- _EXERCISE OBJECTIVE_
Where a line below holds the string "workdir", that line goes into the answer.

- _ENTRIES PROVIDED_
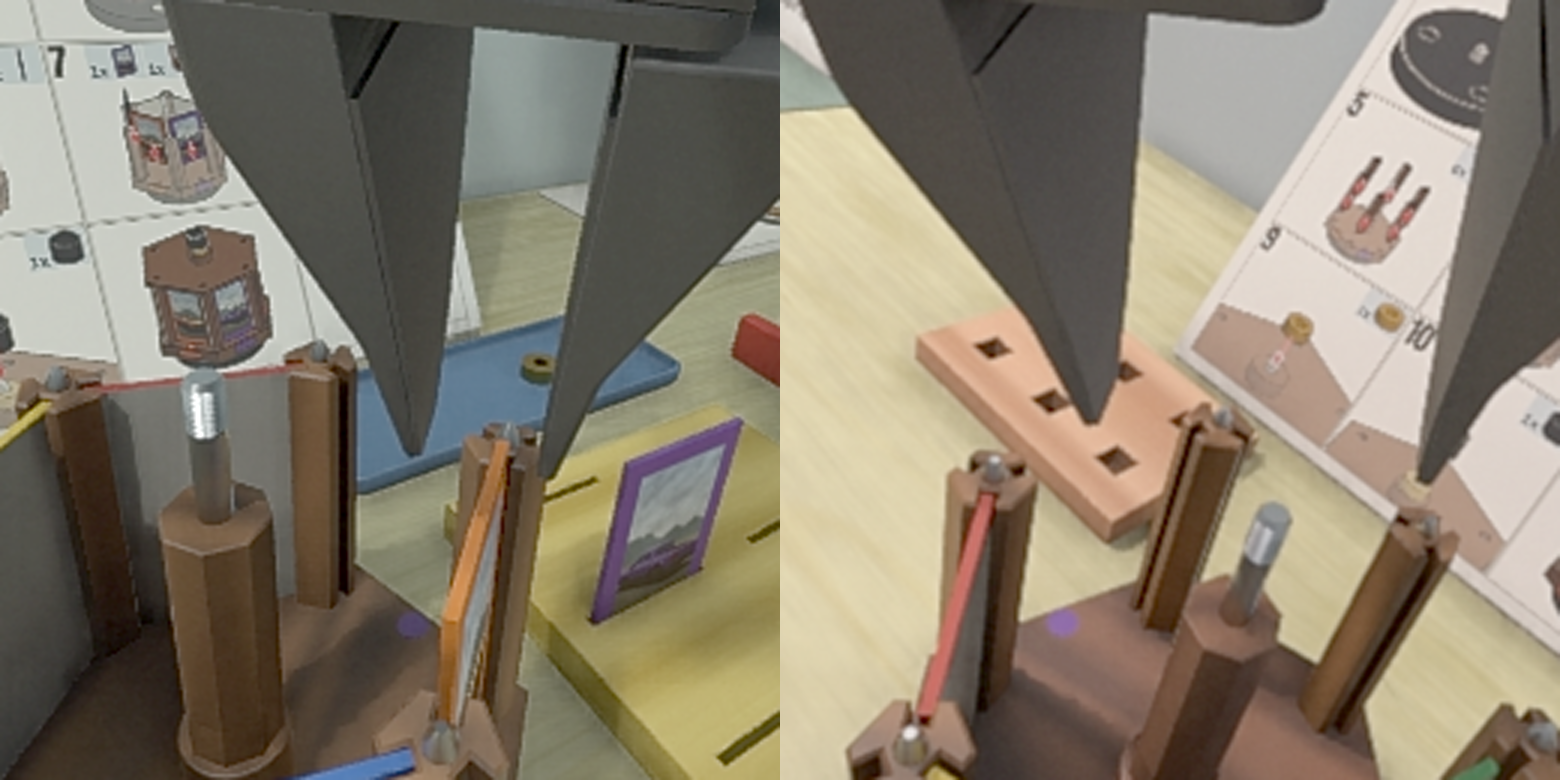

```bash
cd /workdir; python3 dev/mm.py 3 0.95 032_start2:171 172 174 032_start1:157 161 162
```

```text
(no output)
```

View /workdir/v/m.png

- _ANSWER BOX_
cd /workdir; python3 dev/mm.py 3 0.95 032_start2:171 172 174 032_start1:157 161 162
View /workdir/v/m.png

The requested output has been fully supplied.